Back in December, UK Prime Minister David Cameron’s visit to China, as was noted at the time, contained special humiliation for Britain; with the Coalition Government desperate for investment in its expensive infrastructure projects the UK was forced to grovel in front of China. Payback for the past, perhaps.
In both instances these measures smack of desperation.
Pakistan is an economic basket case and desperate for foreign money, largely reliant on hand outs to keep it going. It needs a miracle to grow its economy to the point where most people can find private sector jobs with money to spend. That just isn’t the case at the moment. The private sector is simply unable to create jobs on the scale needed. Pakistan’s population is growing all the time which generates further stress on Pakistan’s ability to absorb them into the workforce when they start looking for work.
Britain’s problem is a bit different. It is a declining power desperate to keep the City of London as the world’s financial capital. As it is, economic power appears to be shifting east. London has to attract new users to its markets and trading floors if it is to remain relevant. The biggest new player appears to be China.
In Pakistan, China has secured a Treaty Port. A Treaty Port creates a stable environment for a country to do business within a territory often on preferential terms.

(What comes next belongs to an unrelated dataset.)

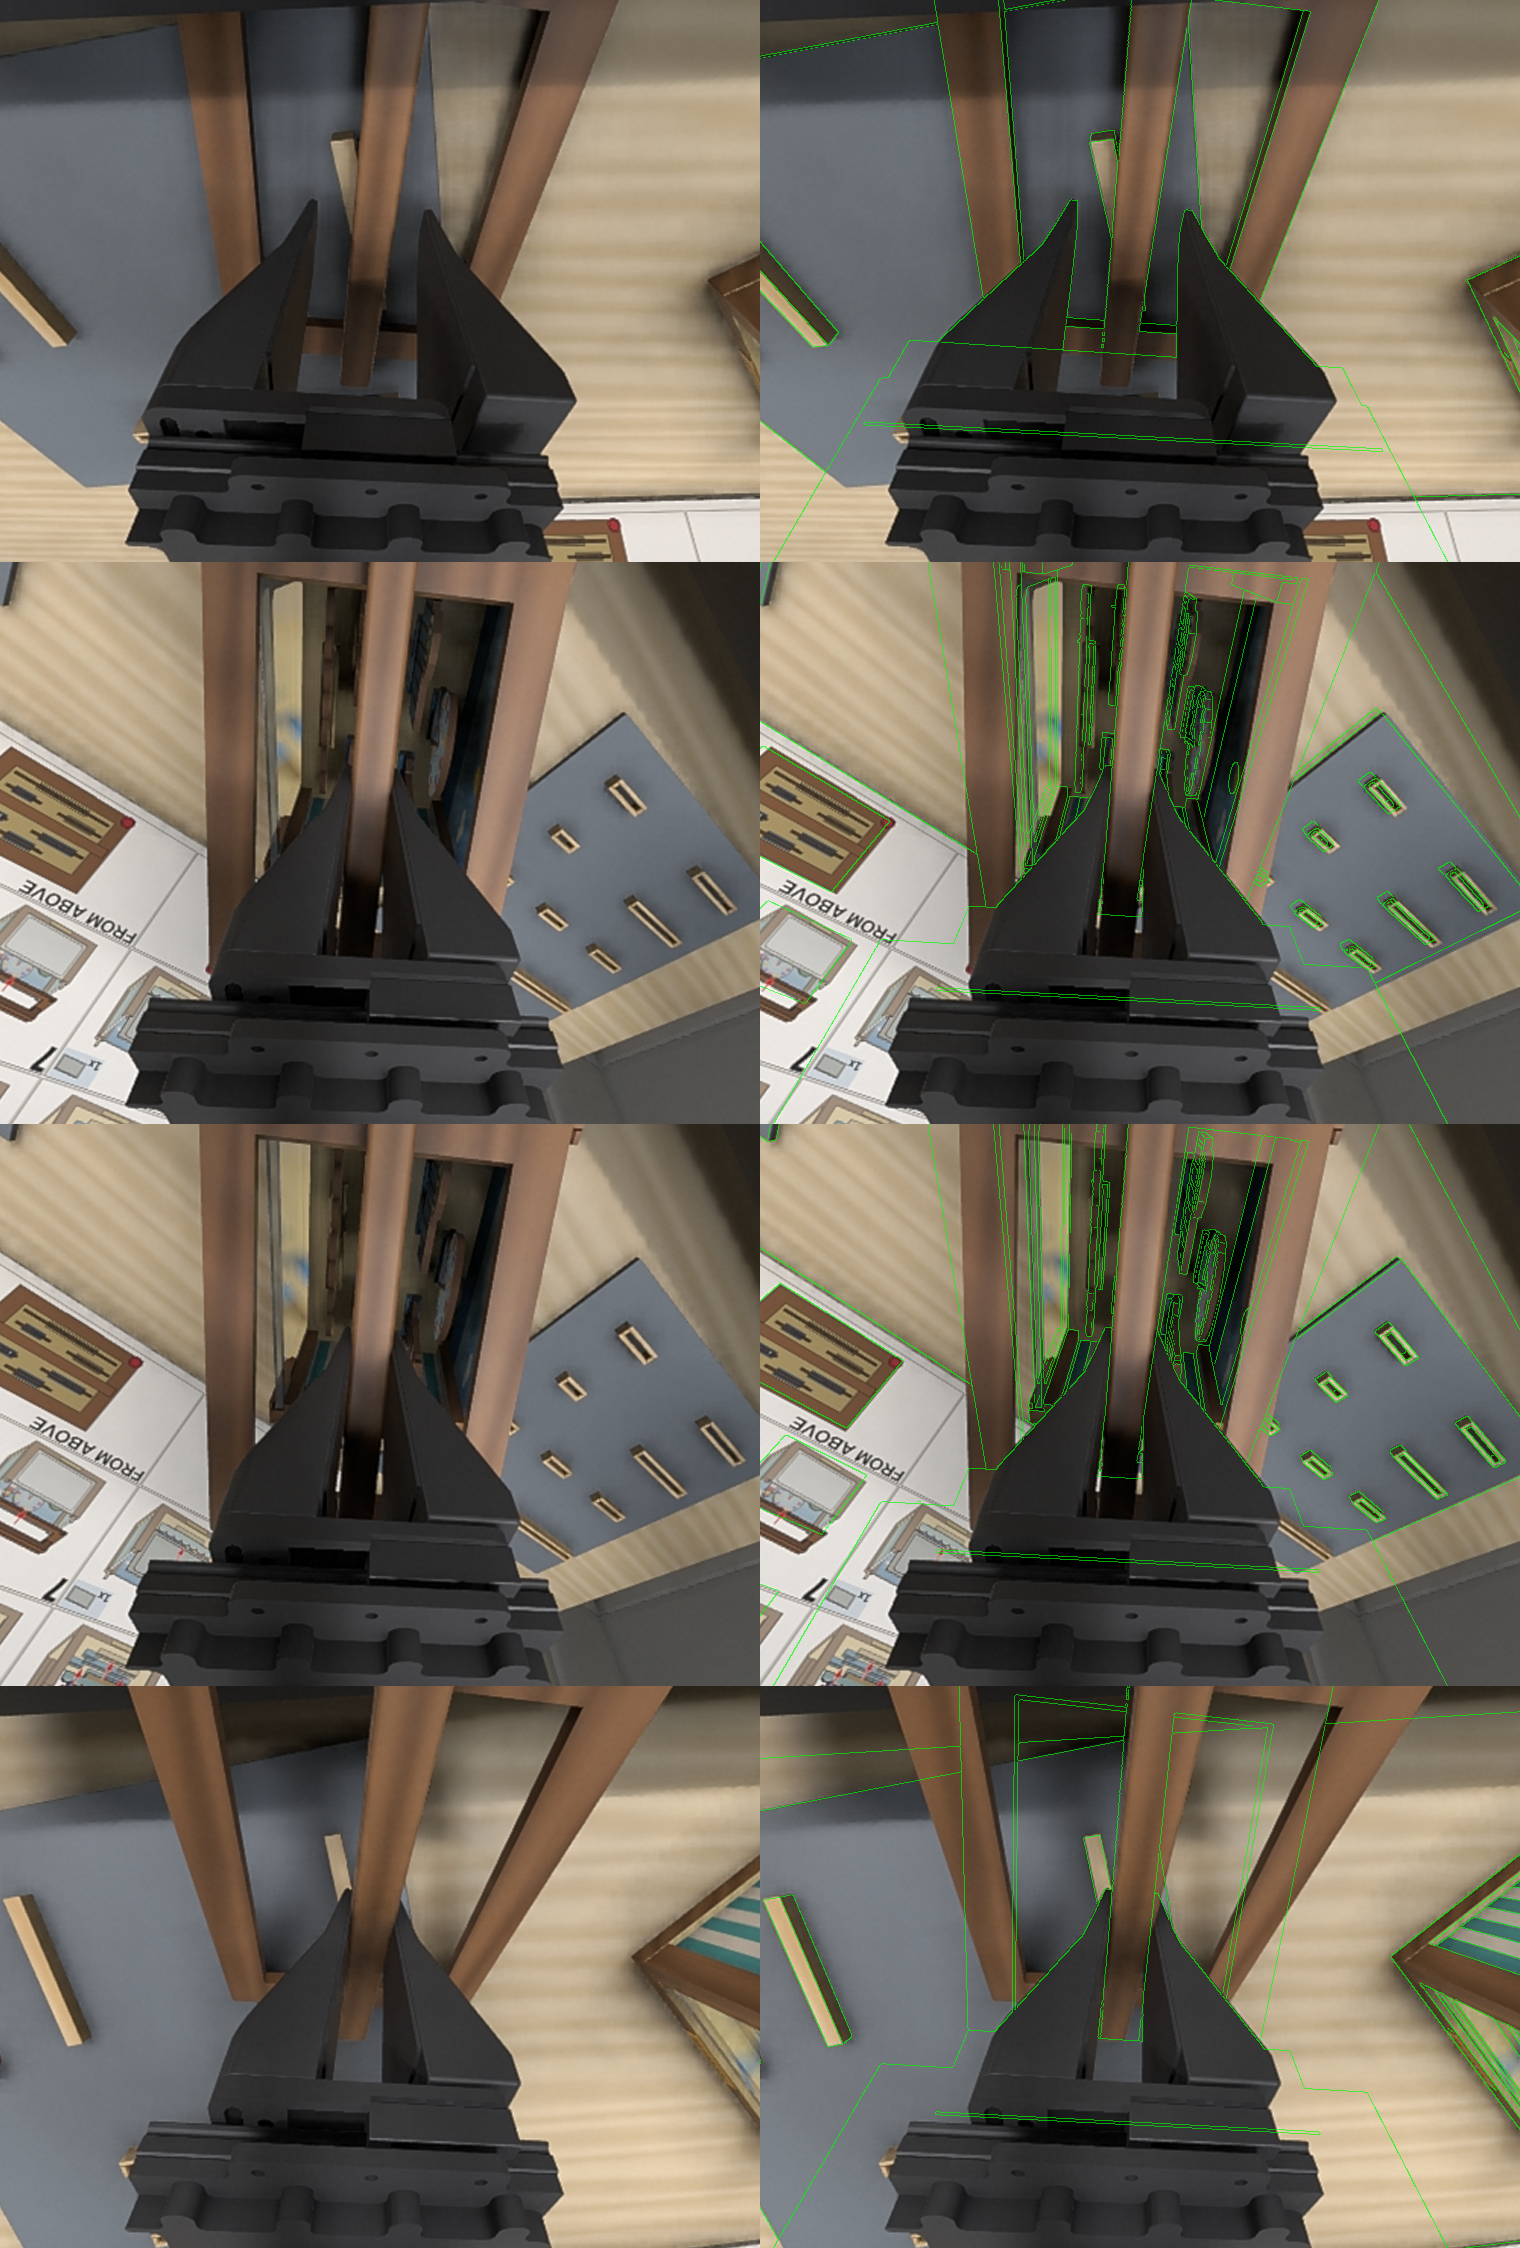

Their history is not a happy one.
The difficulty is that Treaty Ports give a foothold that can be hard to remove when national interests clash. Eventually, the British East India Company ran the ports of Bombay, Madras and Calcutta became military strong points and provided a gateway to the British to conquer India.
The Chinese know their history and probably would never allow foreigners to have preferential agreements on running ports or trading facilities at any time in the future. Nor, I suspect, would the United States. I think Treaty Ports are born out of weakness or complacency by the host power. The danger here is that giving another country such a strong foothold on their own territory, both countries risk their independence of action.
China may well say it wants a peaceful rise, but historically speaking rising powers always get around to flexing their muscles. Some start sooner than others. And that country is already throwing its weight around. Whilst none of this is unique to China (we are all human, for better and for worse) none of it bodes well for the future of either country.